= Alpha generation platform =

Technology used in algorithmic trading

An alpha generation platform is a technology used in algorithmic trading to develop quantitative financial models, or trading strategies, that generate consistent alpha, or absolute returns. The process of alpha generation refers to generating excess returns. Alpha generation platforms are tools used by hedge funds, banks, CTAs and other financial institutions to help develop and test quantitative trading strategies. Alpha generation platforms support quants in the creation of efficient and productive quantitative trading strategies.

==Background==
Traditionally, quants have used tools such as MATLAB, R, C++ and other computer programming languages to create complex trading strategies that help them perform high-frequency trading. However, as market data volumes increase and more traders create financial models that deal with multi-asset class data, news sentiment data and more, quants must spend a large amount of time programming models, debugging code, and integrating multiple market data sources. This is why some firms have begun adding alpha generation platforms to their quant infrastructures.

These platforms are often seen as a complement to traditional quantitative tools as they can help quantitative analysts process huge volumes of market data. With many of these platforms, users can write out models in English, program models using the platform's supported computer languages, or import strategies written in MATLAB, C++, R and other languages. Alpha generation platforms also often include data integration and storage capabilities through built-in database solutions that capture, standardize and store massive volumes of financial tick data.

==Methodology==
Alpha generation platforms are used to locate excess return in the capital market. They enable the development of mathematical and statistical models that help determine whether or not a specific investment may be profitable. In some quant-driven funds, these models make the final decision on whether to buy or sell an investment.

These systems cannot be fully trusted and require qualified quantitative analysts to try to prevent massive drawdowns. The dangers of relying upon a platform were illustrated in a 2007 paper by Andrew Lo.

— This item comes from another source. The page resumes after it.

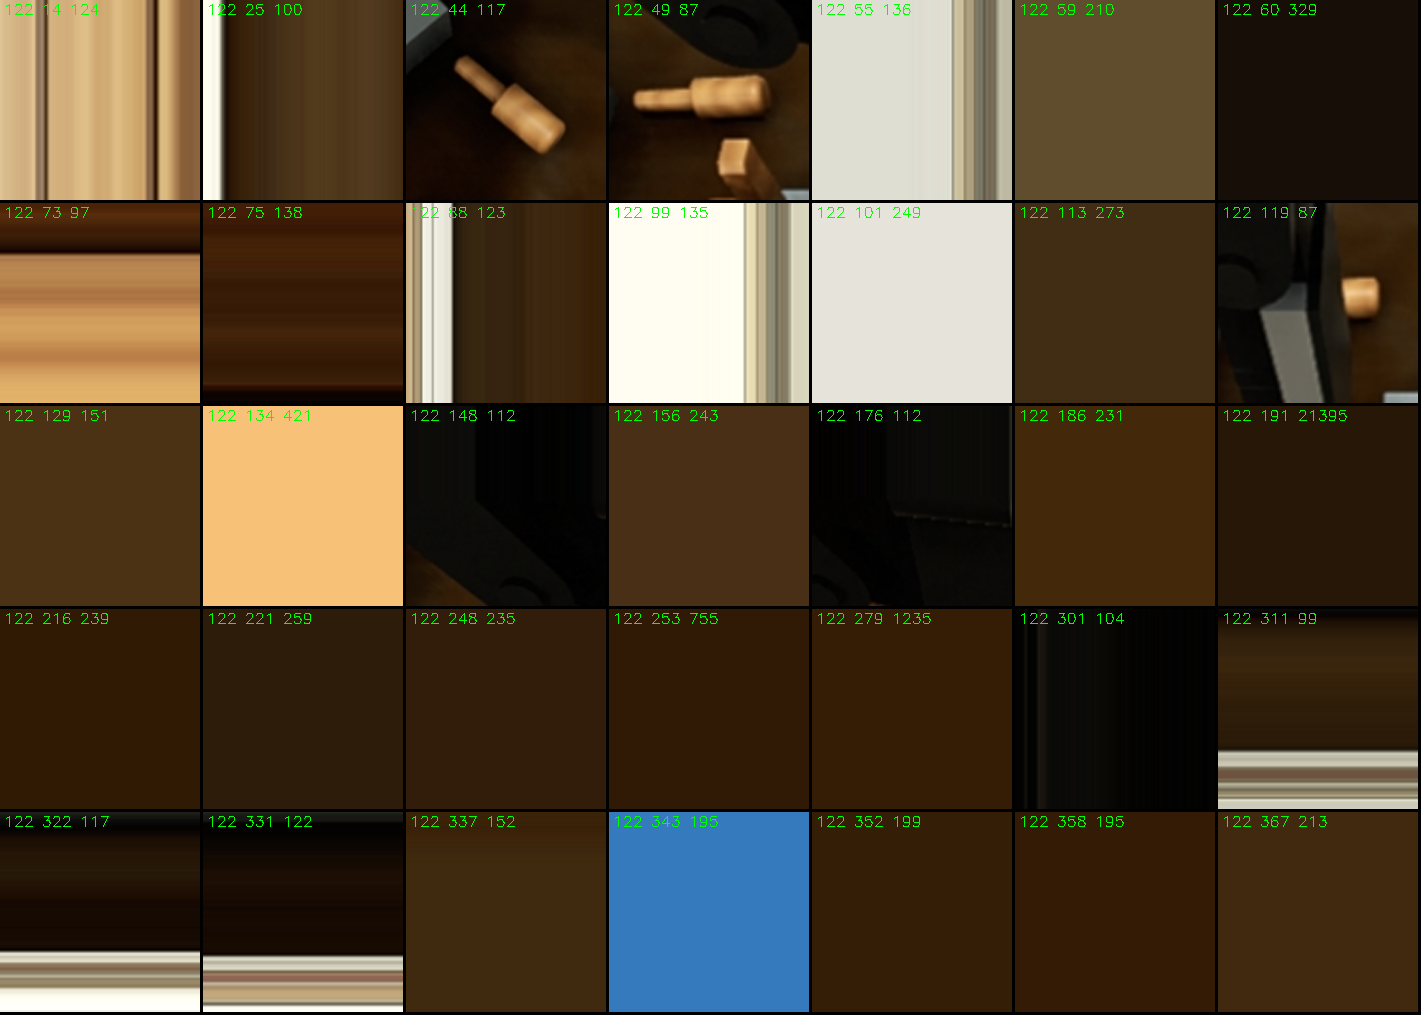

The average quantitative strategy may take from 10 weeks to seven months to develop, code, test and launch. Alpha generation platforms differ from low latency algorithmic trading systems. Alpha generation platforms focus solely on quantitative investment research rather than the rapid trading of investments. While some of these platforms do allow analysts to take their strategies to market, others focus solely on the research and development of these highly complex mathematical and statistical models.